Figure 4 Transcriptional fusion assays and the rhizobactin operon

Figure 4 Transcriptional fusion assays and the rhizobactin operon. (A) GusA activities were measured for fusions in genes rhtX, rhbB and rhbF in wild-type (Rm1021) and chvI261 mutant (SmUW38) strain backgrounds. (B) The rhizobactin genes are clustered

in one operon, F1 F2 and F3 represent the positions #Defactinib randurls[1|1|,|CHEM1|]# of the fusions to rhtX, rhtB, and rhbF respectively. The grey boxes (B1 and B2) represent the possible position for ChvI binding, and P1 and P2 are predicted promoters. The high basal level of the negatively regulated operons is not really unexpected given that we do not know the repressing conditions, and also the likelihood of multiple regulatory systems acting on these genes. These experiments involved the comparison of gene expression in genetic backgrounds that resulted in differences only in the presence / absence of the ChvI regulator.
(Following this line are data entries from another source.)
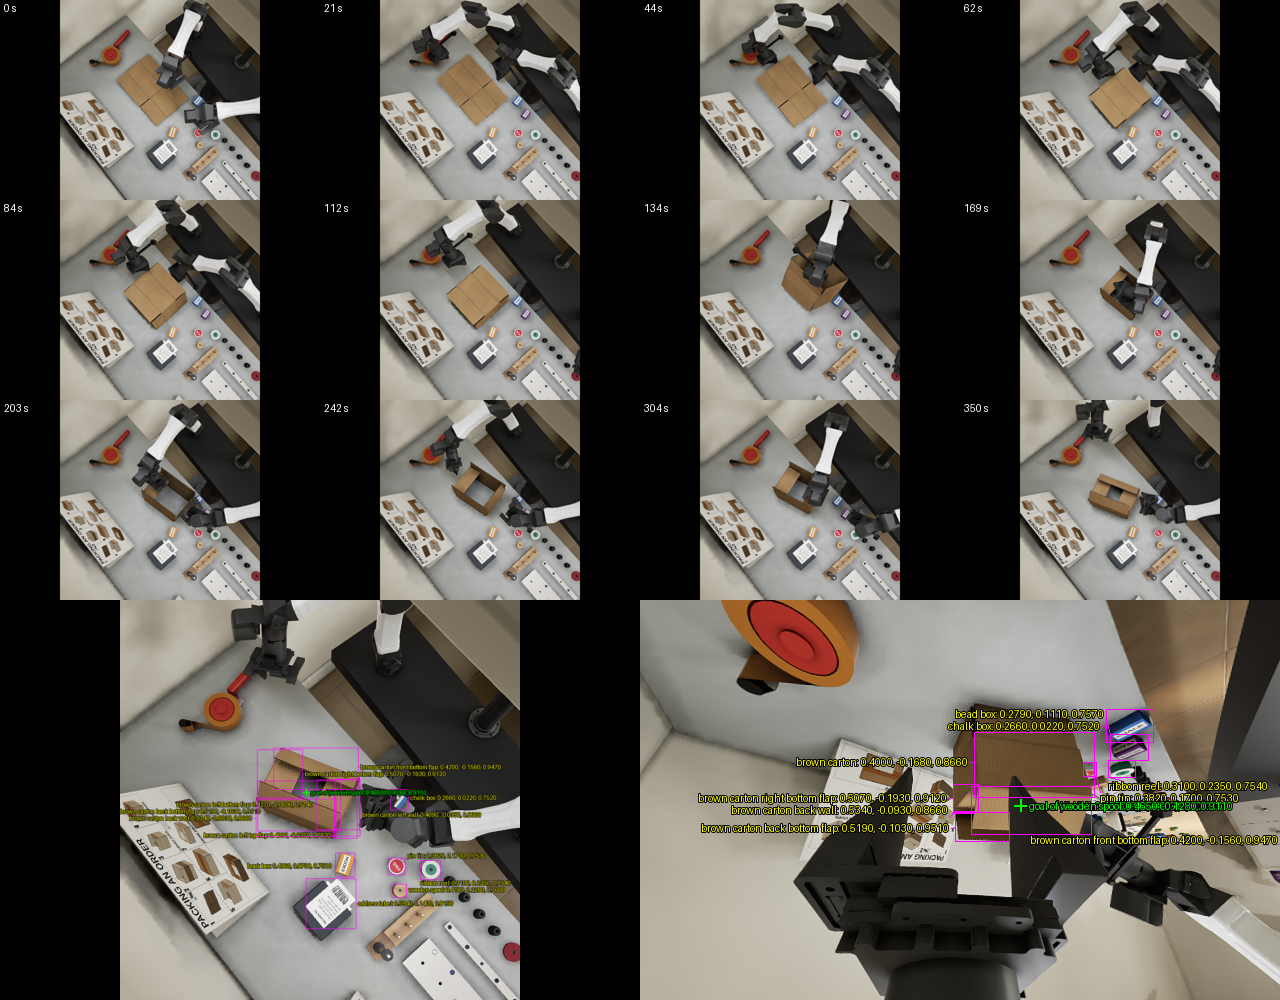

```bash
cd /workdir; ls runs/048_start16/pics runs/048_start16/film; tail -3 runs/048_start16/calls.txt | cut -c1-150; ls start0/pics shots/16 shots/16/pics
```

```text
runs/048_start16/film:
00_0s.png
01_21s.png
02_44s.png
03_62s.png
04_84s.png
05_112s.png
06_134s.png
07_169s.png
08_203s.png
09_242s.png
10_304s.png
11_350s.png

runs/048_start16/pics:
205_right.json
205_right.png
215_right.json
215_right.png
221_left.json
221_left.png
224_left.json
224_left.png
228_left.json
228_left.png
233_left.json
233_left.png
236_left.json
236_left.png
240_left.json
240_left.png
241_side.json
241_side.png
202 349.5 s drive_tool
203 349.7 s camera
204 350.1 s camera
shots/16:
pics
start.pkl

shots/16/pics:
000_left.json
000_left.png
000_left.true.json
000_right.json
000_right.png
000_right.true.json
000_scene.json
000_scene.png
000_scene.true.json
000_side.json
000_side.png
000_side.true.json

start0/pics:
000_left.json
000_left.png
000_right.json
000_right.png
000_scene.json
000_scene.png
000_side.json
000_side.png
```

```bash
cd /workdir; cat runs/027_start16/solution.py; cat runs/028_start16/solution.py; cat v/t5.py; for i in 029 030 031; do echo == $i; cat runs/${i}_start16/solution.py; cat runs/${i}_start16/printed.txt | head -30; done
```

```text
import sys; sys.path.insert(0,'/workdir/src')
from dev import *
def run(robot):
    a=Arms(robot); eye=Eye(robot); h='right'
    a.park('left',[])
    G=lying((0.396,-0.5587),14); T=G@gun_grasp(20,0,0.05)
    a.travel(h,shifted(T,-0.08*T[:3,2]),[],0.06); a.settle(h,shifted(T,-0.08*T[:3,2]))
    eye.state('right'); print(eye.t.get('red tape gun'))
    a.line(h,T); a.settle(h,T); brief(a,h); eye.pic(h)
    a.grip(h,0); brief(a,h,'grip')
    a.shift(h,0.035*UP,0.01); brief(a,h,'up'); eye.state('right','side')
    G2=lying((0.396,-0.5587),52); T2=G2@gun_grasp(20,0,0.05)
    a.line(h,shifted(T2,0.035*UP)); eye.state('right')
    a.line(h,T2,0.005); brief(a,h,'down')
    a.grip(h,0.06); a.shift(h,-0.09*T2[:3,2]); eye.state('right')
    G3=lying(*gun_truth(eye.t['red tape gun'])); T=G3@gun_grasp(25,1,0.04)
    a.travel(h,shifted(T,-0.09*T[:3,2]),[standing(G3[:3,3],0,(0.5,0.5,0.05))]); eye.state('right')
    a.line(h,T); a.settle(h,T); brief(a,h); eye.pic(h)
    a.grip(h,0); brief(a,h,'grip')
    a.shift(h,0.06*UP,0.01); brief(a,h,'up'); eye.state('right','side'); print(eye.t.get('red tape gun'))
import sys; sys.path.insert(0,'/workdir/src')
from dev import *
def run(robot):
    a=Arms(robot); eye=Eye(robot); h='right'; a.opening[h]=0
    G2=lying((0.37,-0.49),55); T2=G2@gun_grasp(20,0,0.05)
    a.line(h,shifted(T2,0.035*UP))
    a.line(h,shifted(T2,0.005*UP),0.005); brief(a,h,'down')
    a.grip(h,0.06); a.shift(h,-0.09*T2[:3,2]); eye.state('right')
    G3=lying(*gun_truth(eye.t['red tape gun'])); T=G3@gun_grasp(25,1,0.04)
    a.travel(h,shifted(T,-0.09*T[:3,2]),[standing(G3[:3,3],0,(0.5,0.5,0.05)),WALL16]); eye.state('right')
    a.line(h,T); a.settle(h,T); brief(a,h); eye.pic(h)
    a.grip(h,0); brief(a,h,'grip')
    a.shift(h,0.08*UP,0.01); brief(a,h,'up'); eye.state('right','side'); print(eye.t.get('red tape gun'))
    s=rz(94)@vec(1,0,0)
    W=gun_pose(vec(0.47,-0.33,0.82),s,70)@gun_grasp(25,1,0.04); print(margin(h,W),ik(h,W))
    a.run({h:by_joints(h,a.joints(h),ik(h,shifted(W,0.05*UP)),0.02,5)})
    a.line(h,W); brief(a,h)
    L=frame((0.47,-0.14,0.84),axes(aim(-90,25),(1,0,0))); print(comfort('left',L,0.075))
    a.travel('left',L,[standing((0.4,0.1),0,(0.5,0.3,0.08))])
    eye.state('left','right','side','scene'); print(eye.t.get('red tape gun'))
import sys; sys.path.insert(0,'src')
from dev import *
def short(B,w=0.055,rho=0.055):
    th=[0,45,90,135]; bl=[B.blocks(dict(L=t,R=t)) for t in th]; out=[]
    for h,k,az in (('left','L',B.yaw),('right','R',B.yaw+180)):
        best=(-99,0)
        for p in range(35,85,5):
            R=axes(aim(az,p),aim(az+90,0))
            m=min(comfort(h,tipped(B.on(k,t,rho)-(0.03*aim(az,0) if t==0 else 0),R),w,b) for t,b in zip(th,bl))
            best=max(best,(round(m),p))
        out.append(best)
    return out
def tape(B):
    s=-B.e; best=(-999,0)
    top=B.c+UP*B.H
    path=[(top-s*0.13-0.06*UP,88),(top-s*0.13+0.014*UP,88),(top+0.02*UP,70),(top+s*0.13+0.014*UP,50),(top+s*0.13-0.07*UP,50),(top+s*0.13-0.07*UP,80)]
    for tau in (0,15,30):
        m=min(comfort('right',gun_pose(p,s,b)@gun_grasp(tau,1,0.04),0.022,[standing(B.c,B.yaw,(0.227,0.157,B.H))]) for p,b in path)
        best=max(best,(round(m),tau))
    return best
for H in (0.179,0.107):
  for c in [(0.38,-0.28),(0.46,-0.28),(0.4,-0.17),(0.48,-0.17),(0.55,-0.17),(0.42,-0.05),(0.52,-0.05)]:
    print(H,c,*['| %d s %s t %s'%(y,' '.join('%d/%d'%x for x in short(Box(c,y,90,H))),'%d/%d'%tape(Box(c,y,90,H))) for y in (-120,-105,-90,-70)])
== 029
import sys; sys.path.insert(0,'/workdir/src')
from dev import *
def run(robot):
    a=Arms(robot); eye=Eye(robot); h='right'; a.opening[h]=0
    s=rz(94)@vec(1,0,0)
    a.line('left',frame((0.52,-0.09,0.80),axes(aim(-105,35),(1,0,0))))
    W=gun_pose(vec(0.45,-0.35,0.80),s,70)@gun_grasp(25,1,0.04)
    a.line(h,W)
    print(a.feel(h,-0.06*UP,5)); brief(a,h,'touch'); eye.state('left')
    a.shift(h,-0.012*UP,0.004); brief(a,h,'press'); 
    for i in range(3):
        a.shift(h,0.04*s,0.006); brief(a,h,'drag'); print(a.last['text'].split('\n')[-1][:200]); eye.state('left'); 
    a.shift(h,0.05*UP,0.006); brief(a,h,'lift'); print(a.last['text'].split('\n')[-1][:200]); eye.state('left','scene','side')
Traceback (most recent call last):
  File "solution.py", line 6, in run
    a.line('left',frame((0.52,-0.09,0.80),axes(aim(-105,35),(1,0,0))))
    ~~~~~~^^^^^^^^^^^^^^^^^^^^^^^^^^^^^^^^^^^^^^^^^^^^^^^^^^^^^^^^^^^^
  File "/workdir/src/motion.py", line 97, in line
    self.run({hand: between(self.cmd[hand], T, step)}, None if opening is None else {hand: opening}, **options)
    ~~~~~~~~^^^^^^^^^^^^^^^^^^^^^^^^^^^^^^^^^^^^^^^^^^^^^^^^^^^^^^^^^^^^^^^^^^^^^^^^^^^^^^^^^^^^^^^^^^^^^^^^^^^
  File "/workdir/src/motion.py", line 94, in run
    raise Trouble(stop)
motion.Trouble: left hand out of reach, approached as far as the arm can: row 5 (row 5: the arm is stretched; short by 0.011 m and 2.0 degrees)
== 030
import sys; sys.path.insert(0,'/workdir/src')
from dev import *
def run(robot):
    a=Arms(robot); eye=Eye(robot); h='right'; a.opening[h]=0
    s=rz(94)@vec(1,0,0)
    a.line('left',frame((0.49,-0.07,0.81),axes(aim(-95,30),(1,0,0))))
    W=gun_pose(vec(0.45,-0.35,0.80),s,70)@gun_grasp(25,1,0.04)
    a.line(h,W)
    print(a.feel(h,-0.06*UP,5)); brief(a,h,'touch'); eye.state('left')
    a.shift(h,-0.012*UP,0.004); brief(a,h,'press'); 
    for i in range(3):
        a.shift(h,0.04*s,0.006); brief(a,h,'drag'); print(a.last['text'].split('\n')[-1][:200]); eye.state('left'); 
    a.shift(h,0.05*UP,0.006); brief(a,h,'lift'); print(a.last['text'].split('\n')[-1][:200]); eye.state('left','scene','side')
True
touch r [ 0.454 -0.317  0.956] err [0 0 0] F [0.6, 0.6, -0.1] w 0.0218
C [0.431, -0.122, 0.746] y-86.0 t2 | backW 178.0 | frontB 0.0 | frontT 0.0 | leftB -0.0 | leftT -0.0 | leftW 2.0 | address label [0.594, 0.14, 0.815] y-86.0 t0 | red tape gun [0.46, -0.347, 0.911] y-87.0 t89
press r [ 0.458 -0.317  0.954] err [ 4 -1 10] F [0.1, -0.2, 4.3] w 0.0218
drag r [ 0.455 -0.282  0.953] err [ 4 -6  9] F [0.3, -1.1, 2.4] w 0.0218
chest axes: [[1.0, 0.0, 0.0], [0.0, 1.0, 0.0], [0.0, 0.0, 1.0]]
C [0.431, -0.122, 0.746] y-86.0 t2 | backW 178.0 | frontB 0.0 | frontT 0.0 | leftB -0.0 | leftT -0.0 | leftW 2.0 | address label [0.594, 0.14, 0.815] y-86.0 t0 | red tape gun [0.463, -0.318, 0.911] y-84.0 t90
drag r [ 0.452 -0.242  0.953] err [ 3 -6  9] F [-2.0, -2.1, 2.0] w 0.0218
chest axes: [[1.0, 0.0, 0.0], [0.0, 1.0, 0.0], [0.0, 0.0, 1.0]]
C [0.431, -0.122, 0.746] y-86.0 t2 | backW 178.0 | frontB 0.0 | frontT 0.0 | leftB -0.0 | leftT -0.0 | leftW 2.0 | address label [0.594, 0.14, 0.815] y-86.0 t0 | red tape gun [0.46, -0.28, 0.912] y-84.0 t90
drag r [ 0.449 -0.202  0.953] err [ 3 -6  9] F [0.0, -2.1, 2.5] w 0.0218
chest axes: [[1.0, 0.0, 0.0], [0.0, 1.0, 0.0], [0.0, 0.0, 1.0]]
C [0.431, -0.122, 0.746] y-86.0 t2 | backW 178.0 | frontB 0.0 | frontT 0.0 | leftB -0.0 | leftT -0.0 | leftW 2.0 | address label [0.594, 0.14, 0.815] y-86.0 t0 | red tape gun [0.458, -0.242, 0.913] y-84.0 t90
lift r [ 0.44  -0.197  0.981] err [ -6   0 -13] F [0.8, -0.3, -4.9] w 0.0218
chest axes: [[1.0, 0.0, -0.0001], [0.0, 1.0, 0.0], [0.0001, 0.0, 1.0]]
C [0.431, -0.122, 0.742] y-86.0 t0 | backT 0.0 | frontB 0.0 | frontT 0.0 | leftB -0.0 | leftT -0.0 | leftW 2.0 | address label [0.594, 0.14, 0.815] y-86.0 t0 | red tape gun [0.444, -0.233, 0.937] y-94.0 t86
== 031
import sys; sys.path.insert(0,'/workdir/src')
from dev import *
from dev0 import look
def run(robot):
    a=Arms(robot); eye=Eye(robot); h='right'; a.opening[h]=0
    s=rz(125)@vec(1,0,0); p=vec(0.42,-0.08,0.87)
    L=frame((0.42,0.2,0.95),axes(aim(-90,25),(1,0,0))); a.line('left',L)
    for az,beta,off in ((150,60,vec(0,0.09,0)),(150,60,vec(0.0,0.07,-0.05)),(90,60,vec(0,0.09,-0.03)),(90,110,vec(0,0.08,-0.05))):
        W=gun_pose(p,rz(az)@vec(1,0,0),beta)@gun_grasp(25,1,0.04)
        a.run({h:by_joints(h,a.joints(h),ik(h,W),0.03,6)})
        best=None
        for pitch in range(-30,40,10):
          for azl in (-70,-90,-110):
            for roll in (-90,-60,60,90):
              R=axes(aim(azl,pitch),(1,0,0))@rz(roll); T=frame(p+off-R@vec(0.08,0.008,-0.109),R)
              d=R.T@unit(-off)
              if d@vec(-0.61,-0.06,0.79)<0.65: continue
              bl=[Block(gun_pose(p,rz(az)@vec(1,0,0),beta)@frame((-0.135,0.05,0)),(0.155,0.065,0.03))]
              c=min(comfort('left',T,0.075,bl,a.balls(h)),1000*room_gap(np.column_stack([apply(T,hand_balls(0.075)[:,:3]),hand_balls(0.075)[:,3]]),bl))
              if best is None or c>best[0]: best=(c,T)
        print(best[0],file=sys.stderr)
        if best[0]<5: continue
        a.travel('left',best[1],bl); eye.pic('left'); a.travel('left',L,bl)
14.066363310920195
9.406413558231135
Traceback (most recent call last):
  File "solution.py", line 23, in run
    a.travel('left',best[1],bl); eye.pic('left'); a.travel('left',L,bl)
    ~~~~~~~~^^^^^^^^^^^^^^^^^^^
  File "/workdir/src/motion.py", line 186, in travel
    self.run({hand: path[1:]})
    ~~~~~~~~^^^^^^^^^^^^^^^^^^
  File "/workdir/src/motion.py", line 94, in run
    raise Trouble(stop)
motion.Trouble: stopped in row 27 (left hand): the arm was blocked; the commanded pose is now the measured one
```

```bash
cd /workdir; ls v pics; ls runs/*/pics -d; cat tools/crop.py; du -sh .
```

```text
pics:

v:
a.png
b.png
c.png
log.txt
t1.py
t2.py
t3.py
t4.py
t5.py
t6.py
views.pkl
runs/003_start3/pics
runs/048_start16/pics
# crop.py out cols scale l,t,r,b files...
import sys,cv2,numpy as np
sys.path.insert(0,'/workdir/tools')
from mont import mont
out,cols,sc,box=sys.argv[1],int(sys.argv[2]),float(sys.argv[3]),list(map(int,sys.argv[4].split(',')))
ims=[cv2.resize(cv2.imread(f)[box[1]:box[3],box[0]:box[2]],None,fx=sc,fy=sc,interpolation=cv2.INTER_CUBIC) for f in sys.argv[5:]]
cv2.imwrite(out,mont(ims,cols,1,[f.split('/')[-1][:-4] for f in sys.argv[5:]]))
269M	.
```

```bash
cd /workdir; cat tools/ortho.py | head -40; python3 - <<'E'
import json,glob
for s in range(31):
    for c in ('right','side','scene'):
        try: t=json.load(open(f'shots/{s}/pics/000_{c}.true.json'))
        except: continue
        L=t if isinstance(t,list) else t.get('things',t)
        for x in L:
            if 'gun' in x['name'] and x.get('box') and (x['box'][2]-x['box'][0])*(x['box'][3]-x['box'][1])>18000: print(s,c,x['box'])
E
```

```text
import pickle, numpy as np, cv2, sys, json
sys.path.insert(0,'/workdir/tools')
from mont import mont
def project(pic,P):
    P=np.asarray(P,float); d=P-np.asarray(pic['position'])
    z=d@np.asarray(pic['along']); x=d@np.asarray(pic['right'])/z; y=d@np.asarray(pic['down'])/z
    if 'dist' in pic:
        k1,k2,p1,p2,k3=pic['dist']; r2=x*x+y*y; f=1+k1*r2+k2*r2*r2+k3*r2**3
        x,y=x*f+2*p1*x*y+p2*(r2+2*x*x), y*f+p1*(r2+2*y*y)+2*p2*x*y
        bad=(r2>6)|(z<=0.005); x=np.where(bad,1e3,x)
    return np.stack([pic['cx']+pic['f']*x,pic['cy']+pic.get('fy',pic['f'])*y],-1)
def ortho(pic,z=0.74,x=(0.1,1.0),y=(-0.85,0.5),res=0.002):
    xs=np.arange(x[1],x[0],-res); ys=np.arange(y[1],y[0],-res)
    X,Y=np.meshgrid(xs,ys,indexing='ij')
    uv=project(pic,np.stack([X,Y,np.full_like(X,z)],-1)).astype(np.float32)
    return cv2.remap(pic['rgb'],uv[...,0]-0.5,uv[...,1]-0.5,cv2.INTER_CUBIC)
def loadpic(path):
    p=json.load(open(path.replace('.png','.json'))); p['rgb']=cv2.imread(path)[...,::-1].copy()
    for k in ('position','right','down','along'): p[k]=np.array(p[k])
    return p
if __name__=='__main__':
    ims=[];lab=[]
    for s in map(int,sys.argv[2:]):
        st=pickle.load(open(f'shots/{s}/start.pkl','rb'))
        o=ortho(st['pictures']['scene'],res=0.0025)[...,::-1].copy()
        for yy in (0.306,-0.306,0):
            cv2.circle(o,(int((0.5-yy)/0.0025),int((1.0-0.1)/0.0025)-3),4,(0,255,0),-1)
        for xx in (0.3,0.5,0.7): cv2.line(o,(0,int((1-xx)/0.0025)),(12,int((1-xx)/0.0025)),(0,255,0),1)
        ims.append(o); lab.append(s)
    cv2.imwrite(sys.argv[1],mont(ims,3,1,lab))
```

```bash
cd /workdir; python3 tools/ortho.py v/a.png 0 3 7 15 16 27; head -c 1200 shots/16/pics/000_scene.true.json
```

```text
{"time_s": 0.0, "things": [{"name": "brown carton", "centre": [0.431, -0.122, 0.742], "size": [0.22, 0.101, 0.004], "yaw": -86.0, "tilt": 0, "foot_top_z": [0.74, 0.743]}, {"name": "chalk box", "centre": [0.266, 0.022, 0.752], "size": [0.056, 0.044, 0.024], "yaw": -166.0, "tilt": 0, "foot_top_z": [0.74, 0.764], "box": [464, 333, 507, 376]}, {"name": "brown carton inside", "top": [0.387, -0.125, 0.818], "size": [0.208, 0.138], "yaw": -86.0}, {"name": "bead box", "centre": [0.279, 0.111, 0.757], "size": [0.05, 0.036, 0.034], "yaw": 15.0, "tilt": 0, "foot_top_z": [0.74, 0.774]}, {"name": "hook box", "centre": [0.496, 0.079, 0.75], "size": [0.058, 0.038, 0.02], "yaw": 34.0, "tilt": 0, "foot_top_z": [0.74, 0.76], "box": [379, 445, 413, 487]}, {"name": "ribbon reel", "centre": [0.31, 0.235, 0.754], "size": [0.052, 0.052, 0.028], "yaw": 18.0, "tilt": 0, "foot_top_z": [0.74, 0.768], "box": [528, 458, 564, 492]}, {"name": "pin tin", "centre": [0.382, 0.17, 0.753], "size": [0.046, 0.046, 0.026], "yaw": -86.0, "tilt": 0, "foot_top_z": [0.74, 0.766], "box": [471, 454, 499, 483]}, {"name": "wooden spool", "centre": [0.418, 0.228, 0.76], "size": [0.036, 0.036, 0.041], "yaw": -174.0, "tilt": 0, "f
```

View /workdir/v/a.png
Otherwise, the environmental conditions

were not altered. Discussion An adaptation of methods to perform gel electrophoresis mobility shift assays allowed us to identify DNA fragments with higher affinity for ChvI. Analyses of these results force us to revise our earlier perceptions following phenotypic analyses of ExoS/ChvI as mainly a regulatory system for exopolysaccharide production. Our results suggest that the ChvI regulon includes genes from diverse pathways. Moreover, ChvI appears to have a dual regulatory role, activating and repressing different operons. The total number of targets likely far outnumbers the 27 fragments that we pulled out in our screen, especially considering that we did not hit the same fragment more than once, and we also did not MDV3100 mouse find a few other targets that had previously been shown to be bound by ChvI. The approach used in our study is highly complementary to the microarray and directed DNA binding study of Chen et al. [17] that resulted in the identification of several potential regulatory targets of ExoS/ChvI and the prediction of a consensus binding sequence. It is important to note, however, that of 19 upstream regions tested, binding was only detected

to three (ropB1, SMb21440, SMc01580), and a putative consensus sequence was determined using some upstream regions to which binding had not been demonstrated. Confirmation of this consensus binding sequence awaits more detailed DNA footprinting experiments on a larger number of identified targets. It is possible that Silibinin many ChvI-repressed genes may not have been detected in that study due to the use of a constitutively activated variant of the ChvI protein that might not have been able to function as a repressor. The binding of ChvI within SMa2337 (rhtX) to repress rhtXrhbABCDEF gene transcription could suggest that following the sensing of a signal other than the presence of iron, ExoS/ChvI represses genes for rhizobactin 1021 production. This operon is known to be upregulated by RhrA in iron-depleted conditions [31] and downregulated by RirA in iron-replete conditions [32].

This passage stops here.